"Oltion-PyramidHoax" - читать интересную книгу автора (Oltion Jerry)

David winced. "Straight at it? You know how close we'd have to get before the
navcom could get a fix on the pattern?"

Muriel tipped the plane over in a slow barrel roll. "Hey, you forget who's
flying this thing. We can do it."

David looked out at the pyramid doing its pirouette around them. Shaking his
head, he said, "The things I do for the space program."

The next night came far too quickly. They arrived back at base from their first
night just in time to take off for the next day's mapping flight over Xanthe, so
they were pumping stimulants most of the day just to stay awake. On top of that,
David had to spend most of his time in the cramped equipment bays in the wings
to either side of the cabin, hooking the uplink motor to the spectrometer laser
and patching the navigation computer into the system.

They landed at their base camp just before nightfall and made a show of getting
ready early for bed, then as soon as they'd shut off the lights they jumped up
and snuck out of the dome like teenagers heading to a party. Muriel flew at top
speed toward Cydonia while David recalled the photos of the lines they'd drawn
the night before and fed them into the navcom's pattern recognition buffer.

"All right," Muriel said when the first triangular peak slid up over the
horizon. "Lock onto the west side of number one; we might as well make our first
run count."

"Ready here," David replied.

Muriel slowed the plane to just above stall speed--still almost the speed of
sound -- and lined it up so they were flying directly toward the pyramid. They
watched it grow larger and larger, waiting nervously for the navcom to recognize
it and lock on.

"Come on," David pleaded. "Find the son of a bitch!"

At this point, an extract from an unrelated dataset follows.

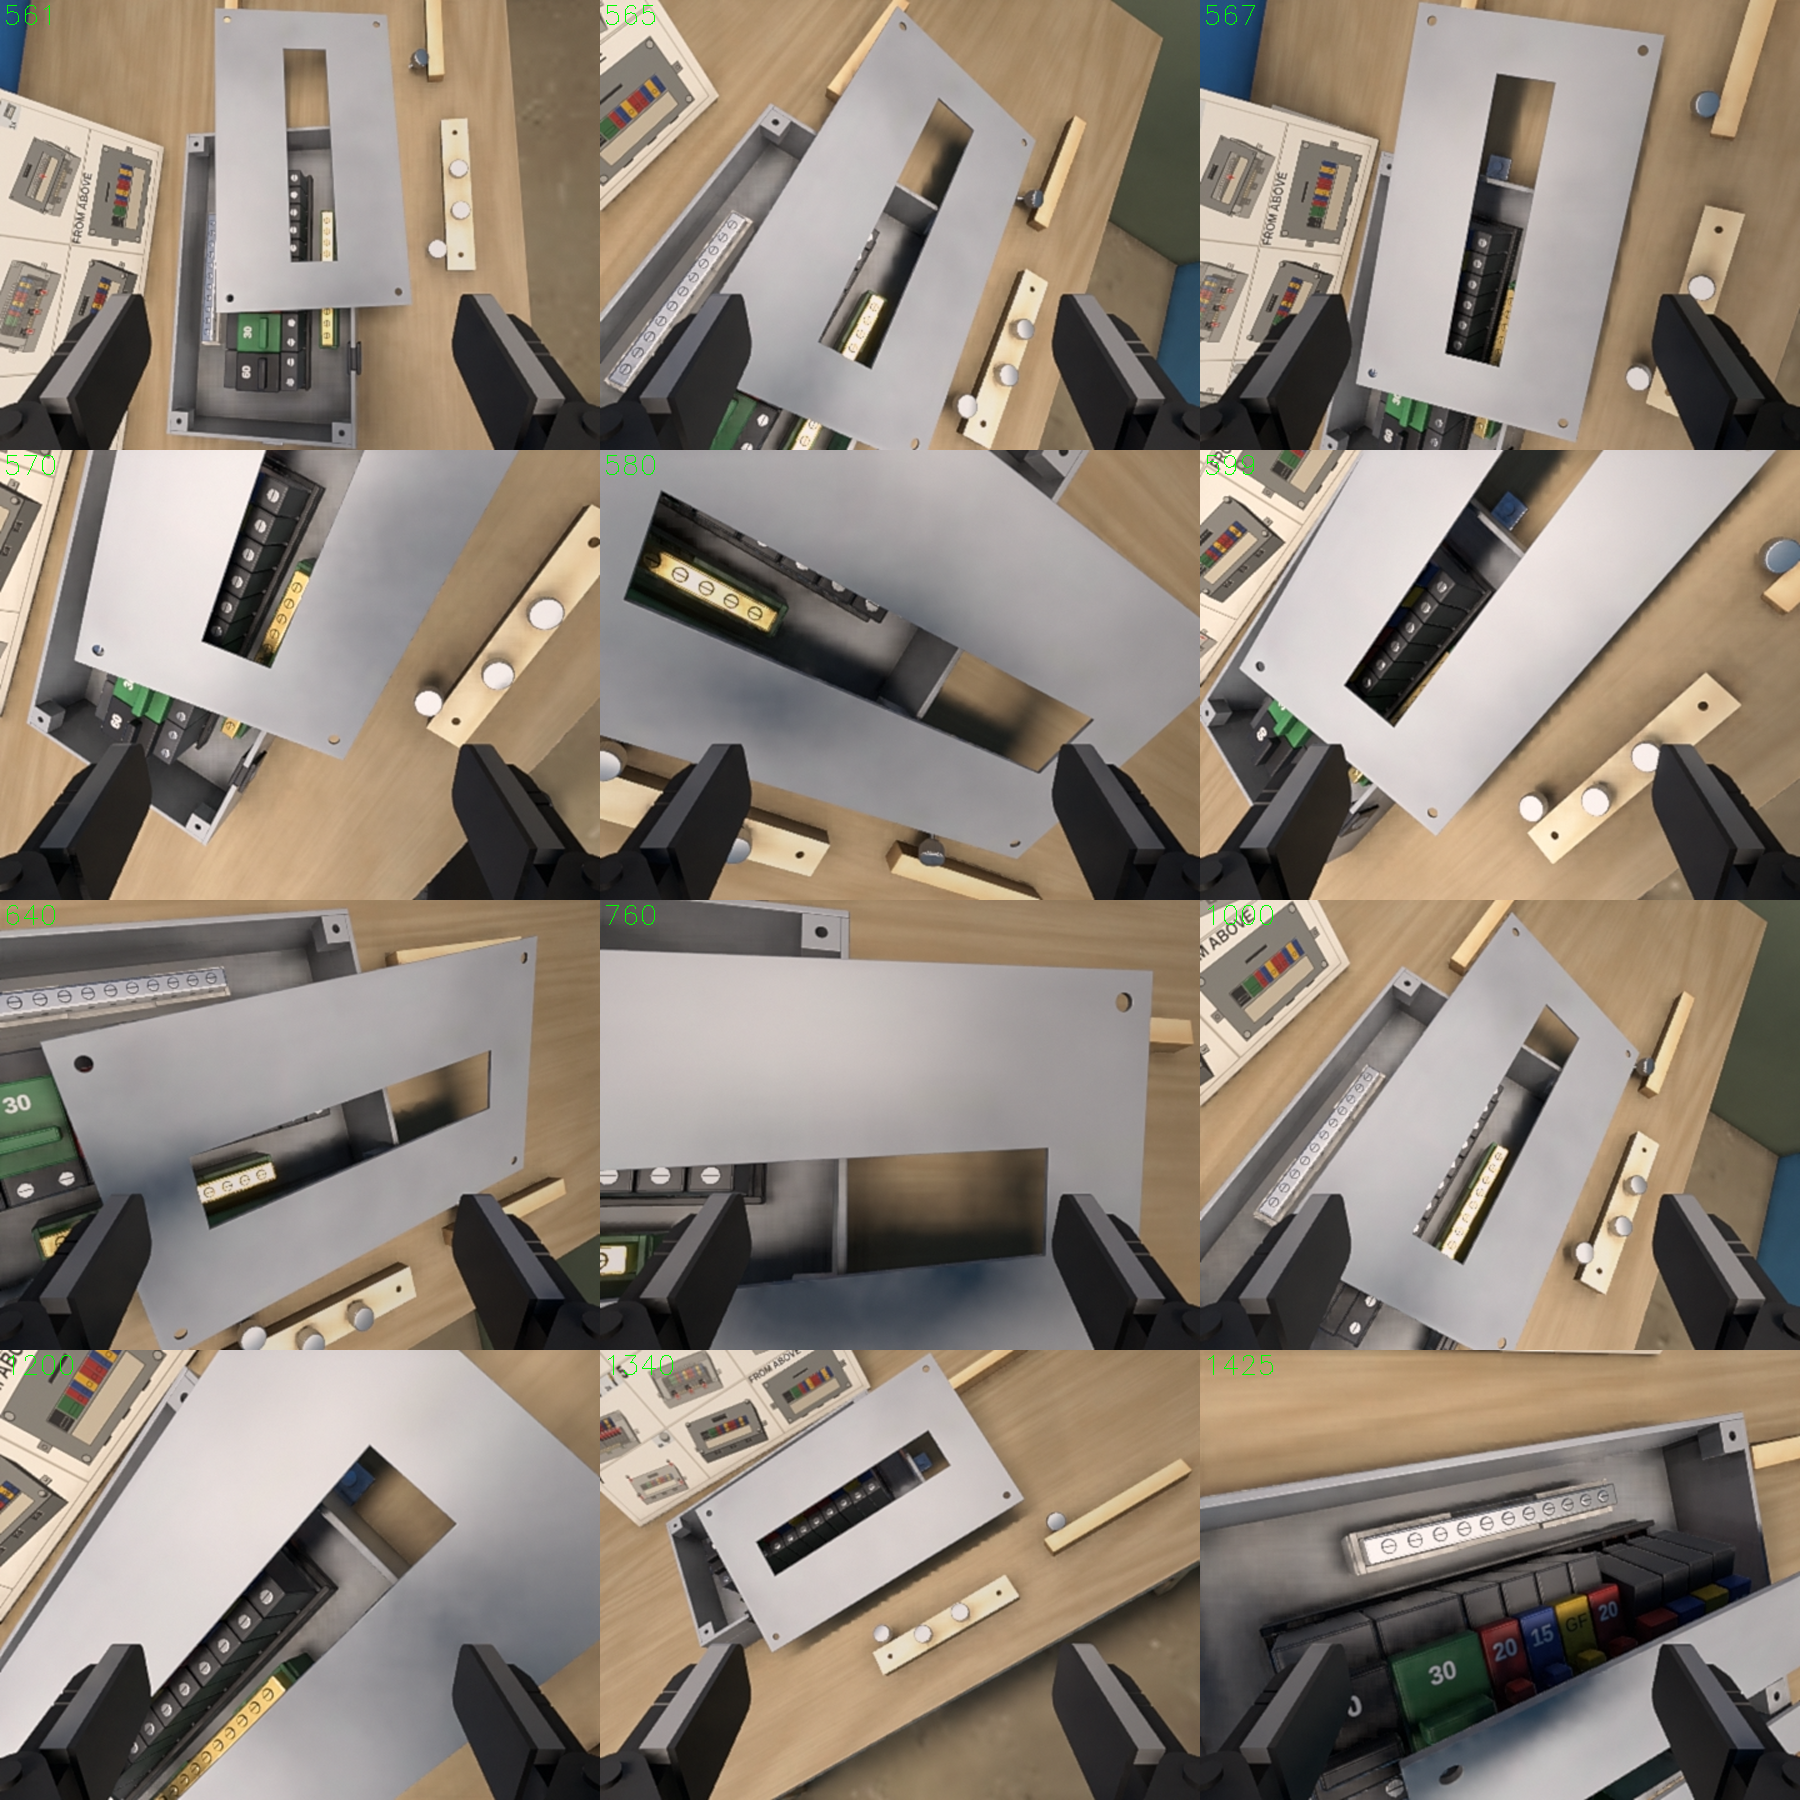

The wall eclipsed nearly half the sky before Muriel banked hard to the left and
pulled back on the stick, shoving the throttles forward at the same time to keep
them from stalling out. The pyramid slid past only meters below.

"Why didn't it lock on?" she asked.

David was still staring straight ahead. "Because there weren't any lines there
for it to lock onto," he replied softly.

"What? There had to be. We marked every side of every damned pyramid in Cydonia
last night."

He looked over at her. "Well we must have missed this one, because I guarantee
you, I'd have seen a paper cut if there'd been one."